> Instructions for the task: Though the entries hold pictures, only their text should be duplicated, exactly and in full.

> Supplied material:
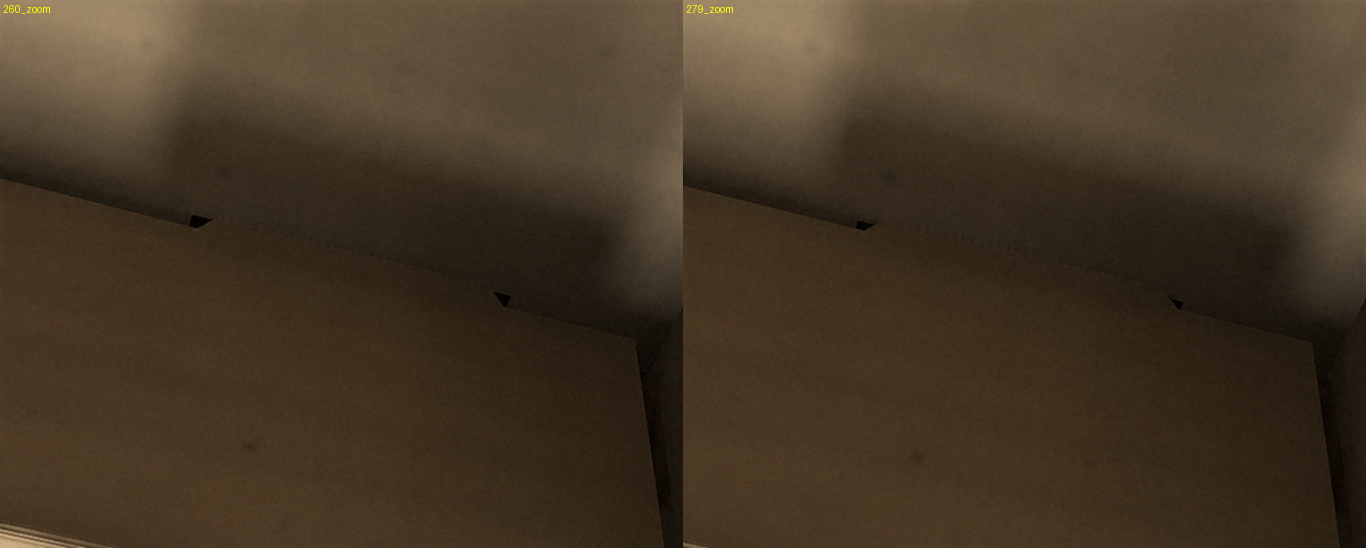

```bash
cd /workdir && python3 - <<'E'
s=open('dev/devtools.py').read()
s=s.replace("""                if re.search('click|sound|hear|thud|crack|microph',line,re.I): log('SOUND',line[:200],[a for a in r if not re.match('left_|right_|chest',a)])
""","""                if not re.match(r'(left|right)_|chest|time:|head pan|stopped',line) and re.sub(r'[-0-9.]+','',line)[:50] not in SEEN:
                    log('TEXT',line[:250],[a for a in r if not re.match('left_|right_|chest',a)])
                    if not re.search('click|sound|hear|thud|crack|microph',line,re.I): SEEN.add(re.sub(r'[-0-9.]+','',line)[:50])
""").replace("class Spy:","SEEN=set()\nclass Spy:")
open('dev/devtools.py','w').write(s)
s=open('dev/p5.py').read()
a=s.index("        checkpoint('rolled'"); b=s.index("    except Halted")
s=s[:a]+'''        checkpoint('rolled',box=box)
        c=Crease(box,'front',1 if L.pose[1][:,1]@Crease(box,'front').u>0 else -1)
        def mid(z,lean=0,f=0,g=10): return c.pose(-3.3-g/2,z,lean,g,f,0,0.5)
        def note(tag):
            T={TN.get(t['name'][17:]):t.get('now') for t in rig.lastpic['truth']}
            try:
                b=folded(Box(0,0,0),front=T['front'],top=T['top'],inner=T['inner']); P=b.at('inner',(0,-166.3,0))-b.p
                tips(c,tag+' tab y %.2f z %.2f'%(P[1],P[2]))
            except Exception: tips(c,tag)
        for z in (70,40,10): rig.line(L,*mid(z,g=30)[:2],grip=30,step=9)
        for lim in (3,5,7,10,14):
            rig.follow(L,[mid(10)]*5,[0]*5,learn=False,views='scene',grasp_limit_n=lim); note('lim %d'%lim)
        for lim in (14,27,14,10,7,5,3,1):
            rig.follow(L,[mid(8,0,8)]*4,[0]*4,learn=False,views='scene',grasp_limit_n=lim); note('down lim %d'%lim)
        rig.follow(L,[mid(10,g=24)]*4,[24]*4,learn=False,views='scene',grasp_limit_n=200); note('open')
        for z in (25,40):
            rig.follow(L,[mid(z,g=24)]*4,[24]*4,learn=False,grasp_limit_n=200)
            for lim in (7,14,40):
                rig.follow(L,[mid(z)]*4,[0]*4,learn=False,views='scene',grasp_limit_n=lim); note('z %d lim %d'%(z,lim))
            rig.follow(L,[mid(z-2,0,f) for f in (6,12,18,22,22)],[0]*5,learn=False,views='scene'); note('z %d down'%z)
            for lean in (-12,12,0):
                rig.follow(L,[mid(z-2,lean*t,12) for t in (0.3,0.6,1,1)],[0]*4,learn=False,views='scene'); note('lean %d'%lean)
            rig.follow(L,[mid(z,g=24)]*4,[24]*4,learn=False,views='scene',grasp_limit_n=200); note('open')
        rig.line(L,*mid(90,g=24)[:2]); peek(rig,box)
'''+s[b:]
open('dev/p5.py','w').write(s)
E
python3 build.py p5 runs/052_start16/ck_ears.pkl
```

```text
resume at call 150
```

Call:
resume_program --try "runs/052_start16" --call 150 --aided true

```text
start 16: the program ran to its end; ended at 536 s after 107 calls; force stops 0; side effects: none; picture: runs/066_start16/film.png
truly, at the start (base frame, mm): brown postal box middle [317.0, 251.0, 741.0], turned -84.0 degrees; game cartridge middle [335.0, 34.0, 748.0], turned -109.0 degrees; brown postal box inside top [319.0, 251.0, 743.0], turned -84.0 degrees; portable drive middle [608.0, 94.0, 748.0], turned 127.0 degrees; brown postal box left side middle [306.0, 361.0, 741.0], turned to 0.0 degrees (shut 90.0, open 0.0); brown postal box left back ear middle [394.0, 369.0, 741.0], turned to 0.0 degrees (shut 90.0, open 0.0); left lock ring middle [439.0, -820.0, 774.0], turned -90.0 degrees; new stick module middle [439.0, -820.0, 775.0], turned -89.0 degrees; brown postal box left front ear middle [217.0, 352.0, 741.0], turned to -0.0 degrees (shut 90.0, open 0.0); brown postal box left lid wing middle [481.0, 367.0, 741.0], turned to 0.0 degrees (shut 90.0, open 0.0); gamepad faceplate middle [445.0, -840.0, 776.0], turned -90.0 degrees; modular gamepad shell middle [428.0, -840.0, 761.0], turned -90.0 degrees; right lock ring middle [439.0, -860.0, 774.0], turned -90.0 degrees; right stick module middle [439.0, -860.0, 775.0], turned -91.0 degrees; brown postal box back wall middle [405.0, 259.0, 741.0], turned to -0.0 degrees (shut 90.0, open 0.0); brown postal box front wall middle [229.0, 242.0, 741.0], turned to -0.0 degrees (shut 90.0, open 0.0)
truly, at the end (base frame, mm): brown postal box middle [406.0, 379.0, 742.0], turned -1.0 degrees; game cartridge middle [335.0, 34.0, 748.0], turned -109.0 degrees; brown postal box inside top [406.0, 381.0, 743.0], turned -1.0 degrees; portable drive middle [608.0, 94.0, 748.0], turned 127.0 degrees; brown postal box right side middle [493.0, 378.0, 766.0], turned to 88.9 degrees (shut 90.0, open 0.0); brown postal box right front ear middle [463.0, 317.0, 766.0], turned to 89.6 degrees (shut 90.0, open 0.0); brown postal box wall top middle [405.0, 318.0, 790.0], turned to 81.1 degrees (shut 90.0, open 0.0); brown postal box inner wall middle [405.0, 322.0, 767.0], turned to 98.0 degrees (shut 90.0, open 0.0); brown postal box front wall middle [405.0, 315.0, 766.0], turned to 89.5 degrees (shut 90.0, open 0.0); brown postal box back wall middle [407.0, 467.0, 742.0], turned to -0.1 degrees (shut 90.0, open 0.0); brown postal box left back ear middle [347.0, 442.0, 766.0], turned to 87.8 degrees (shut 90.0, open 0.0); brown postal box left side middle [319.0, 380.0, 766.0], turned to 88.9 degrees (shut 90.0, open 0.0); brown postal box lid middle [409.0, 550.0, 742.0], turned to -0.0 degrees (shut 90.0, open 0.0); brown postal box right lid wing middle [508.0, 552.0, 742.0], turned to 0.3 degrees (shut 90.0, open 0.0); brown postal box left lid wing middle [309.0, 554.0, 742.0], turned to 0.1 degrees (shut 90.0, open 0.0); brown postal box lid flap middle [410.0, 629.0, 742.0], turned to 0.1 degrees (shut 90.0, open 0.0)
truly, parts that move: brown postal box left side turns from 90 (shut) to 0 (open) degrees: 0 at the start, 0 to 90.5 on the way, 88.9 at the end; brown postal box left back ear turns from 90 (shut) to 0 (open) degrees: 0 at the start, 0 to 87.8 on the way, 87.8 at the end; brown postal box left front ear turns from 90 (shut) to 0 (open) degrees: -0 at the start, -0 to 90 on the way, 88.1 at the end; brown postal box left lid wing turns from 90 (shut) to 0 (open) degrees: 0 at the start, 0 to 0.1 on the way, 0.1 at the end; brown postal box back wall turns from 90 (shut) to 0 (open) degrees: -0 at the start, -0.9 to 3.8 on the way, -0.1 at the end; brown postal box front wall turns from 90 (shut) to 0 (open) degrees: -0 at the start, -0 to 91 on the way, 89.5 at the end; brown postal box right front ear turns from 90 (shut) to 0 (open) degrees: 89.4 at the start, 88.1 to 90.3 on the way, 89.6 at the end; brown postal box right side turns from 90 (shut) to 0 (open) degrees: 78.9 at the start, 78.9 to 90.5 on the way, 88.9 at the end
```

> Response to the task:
```bash
cd /workdir && python3 - <<'E'
s=open('dev/devtools.py').read()
s=s.replace("""                if re.search('click|sound|hear|thud|crack|microph',line,re.I): log('SOUND',line[:200],[a for a in r if not re.match('left_|right_|chest',a)])
""","""                if not re.match(r'(left|right)_|chest|time:|head pan|stopped',line) and re.sub(r'[-0-9.]+','',line)[:50] not in SEEN:
                    log('TEXT',line[:250],[a for a in r if not re.match('left_|right_|chest',a)])
                    if not re.search('click|sound|hear|thud|crack|microph',line,re.I): SEEN.add(re.sub(r'[-0-9.]+','',line)[:50])
""").replace("class Spy:","SEEN=set()\nclass Spy:")
open('dev/devtools.py','w').write(s)
s=open('dev/p5.py').read()
a=s.index("        checkpoint('rolled'"); b=s.index("    except Halted")
s=s[:a]+'''        checkpoint('rolled',box=box)
        c=Crease(box,'front',1 if L.pose[1][:,1]@Crease(box,'front').u>0 else -1)
        def mid(z,lean=0,f=0,g=10): return c.pose(-3.3-g/2,z,lean,g,f,0,0.5)
        def note(tag):
            T={TN.get(t['name'][17:]):t.get('now') for t in rig.lastpic['truth']}
            try:
                b=folded(Box(0,0,0),front=T['front'],top=T['top'],inner=T['inner']); P=b.at('inner',(0,-166.3,0))-b.p
                tips(c,tag+' tab y %.2f z %.2f'%(P[1],P[2]))
            except Exception: tips(c,tag)
        for z in (70,40,10): rig.line(L,*mid(z,g=30)[:2],grip=30,step=9)
        for lim in (3,5,7,10,14):
            rig.follow(L,[mid(10)]*5,[0]*5,learn=False,views='scene',grasp_limit_n=lim); note('lim %d'%lim)
        for lim in (14,27,14,10,7,5,3,1):
            rig.follow(L,[mid(8,0,8)]*4,[0]*4,learn=False,views='scene',grasp_limit_n=lim); note('down lim %d'%lim)
        rig.follow(L,[mid(10,g=24)]*4,[24]*4,learn=False,views='scene',grasp_limit_n=200); note('open')
        for z in (25,40):
            rig.follow(L,[mid(z,g=24)]*4,[24]*4,learn=False,grasp_limit_n=200)
            for lim in (7,14,40):
                rig.follow(L,[mid(z)]*4,[0]*4,learn=False,views='scene',grasp_limit_n=lim); note('z %d lim %d'%(z,lim))
            rig.follow(L,[mid(z-2,0,f) for f in (6,12,18,22,22)],[0]*5,learn=False,views='scene'); note('z %d down'%z)
            for lean in (-12,12,0):
                rig.follow(L,[mid(z-2,lean*t,12) for t in (0.3,0.6,1,1)],[0]*4,learn=False,views='scene'); note('lean %d'%lean)
            rig.follow(L,[mid(z,g=24)]*4,[24]*4,learn=False,views='scene',grasp_limit_n=200); note('open')
        rig.line(L,*mid(90,g=24)[:2]); peek(rig,box)
'''+s[b:]
open('dev/p5.py','w').write(s)
E
python3 build.py p5 runs/052_start16/ck_ears.pkl
```

```text
resume at call 150
```

Call:
resume_program --try "runs/052_start16" --call 150 --aided true

```text
start 16: the program ran to its end; ended at 536 s after 107 calls; force stops 0; side effects: none; picture: runs/066_start16/film.png
truly, at the start (base frame, mm): brown postal box middle [317.0, 251.0, 741.0], turned -84.0 degrees; game cartridge middle [335.0, 34.0, 748.0], turned -109.0 degrees; brown postal box inside top [319.0, 251.0, 743.0], turned -84.0 degrees; portable drive middle [608.0, 94.0, 748.0], turned 127.0 degrees; brown postal box left side middle [306.0, 361.0, 741.0], turned to 0.0 degrees (shut 90.0, open 0.0); brown postal box left back ear middle [394.0, 369.0, 741.0], turned to 0.0 degrees (shut 90.0, open 0.0); left lock ring middle [439.0, -820.0, 774.0], turned -90.0 degrees; new stick module middle [439.0, -820.0, 775.0], turned -89.0 degrees; brown postal box left front ear middle [217.0, 352.0, 741.0], turned to -0.0 degrees (shut 90.0, open 0.0); brown postal box left lid wing middle [481.0, 367.0, 741.0], turned to 0.0 degrees (shut 90.0, open 0.0); gamepad faceplate middle [445.0, -840.0, 776.0], turned -90.0 degrees; modular gamepad shell middle [428.0, -840.0, 761.0], turned -90.0 degrees; right lock ring middle [439.0, -860.0, 774.0], turned -90.0 degrees; right stick module middle [439.0, -860.0, 775.0], turned -91.0 degrees; brown postal box back wall middle [405.0, 259.0, 741.0], turned to -0.0 degrees (shut 90.0, open 0.0); brown postal box front wall middle [229.0, 242.0, 741.0], turned to -0.0 degrees (shut 90.0, open 0.0)
truly, at the end (base frame, mm): brown postal box middle [406.0, 379.0, 742.0], turned -1.0 degrees; game cartridge middle [335.0, 34.0, 748.0], turned -109.0 degrees; brown postal box inside top [406.0, 381.0, 743.0], turned -1.0 degrees; portable drive middle [608.0, 94.0, 748.0], turned 127.0 degrees; brown postal box right side middle [493.0, 378.0, 766.0], turned to 88.9 degrees (shut 90.0, open 0.0); brown postal box right front ear middle [463.0, 317.0, 766.0], turned to 89.6 degrees (shut 90.0, open 0.0); brown postal box wall top middle [405.0, 318.0, 790.0], turned to 81.1 degrees (shut 90.0, open 0.0); brown postal box inner wall middle [405.0, 322.0, 767.0], turned to 98.0 degrees (shut 90.0, open 0.0); brown postal box front wall middle [405.0, 315.0, 766.0], turned to 89.5 degrees (shut 90.0, open 0.0); brown postal box back wall middle [407.0, 467.0, 742.0], turned to -0.1 degrees (shut 90.0, open 0.0); brown postal box left back ear middle [347.0, 442.0, 766.0], turned to 87.8 degrees (shut 90.0, open 0.0); brown postal box left side middle [319.0, 380.0, 766.0], turned to 88.9 degrees (shut 90.0, open 0.0); brown postal box lid middle [409.0, 550.0, 742.0], turned to -0.0 degrees (shut 90.0, open 0.0); brown postal box right lid wing middle [508.0, 552.0, 742.0], turned to 0.3 degrees (shut 90.0, open 0.0); brown postal box left lid wing middle [309.0, 554.0, 742.0], turned to 0.1 degrees (shut 90.0, open 0.0); brown postal box lid flap middle [410.0, 629.0, 742.0], turned to 0.1 degrees (shut 90.0, open 0.0)
truly, parts that move: brown postal box left side turns from 90 (shut) to 0 (open) degrees: 0 at the start, 0 to 90.5 on the way, 88.9 at the end; brown postal box left back ear turns from 90 (shut) to 0 (open) degrees: 0 at the start, 0 to 87.8 on the way, 87.8 at the end; brown postal box left front ear turns from 90 (shut) to 0 (open) degrees: -0 at the start, -0 to 90 on the way, 88.1 at the end; brown postal box left lid wing turns from 90 (shut) to 0 (open) degrees: 0 at the start, 0 to 0.1 on the way, 0.1 at the end; brown postal box back wall turns from 90 (shut) to 0 (open) degrees: -0 at the start, -0.9 to 3.8 on the way, -0.1 at the end; brown postal box front wall turns from 90 (shut) to 0 (open) degrees: -0 at the start, -0 to 91 on the way, 89.5 at the end; brown postal box right front ear turns from 90 (shut) to 0 (open) degrees: 89.4 at the start, 88.1 to 90.3 on the way, 89.6 at the end; brown postal box right side turns from 90 (shut) to 0 (open) degrees: 78.9 at the start, 78.9 to 90.5 on the way, 88.9 at the end
```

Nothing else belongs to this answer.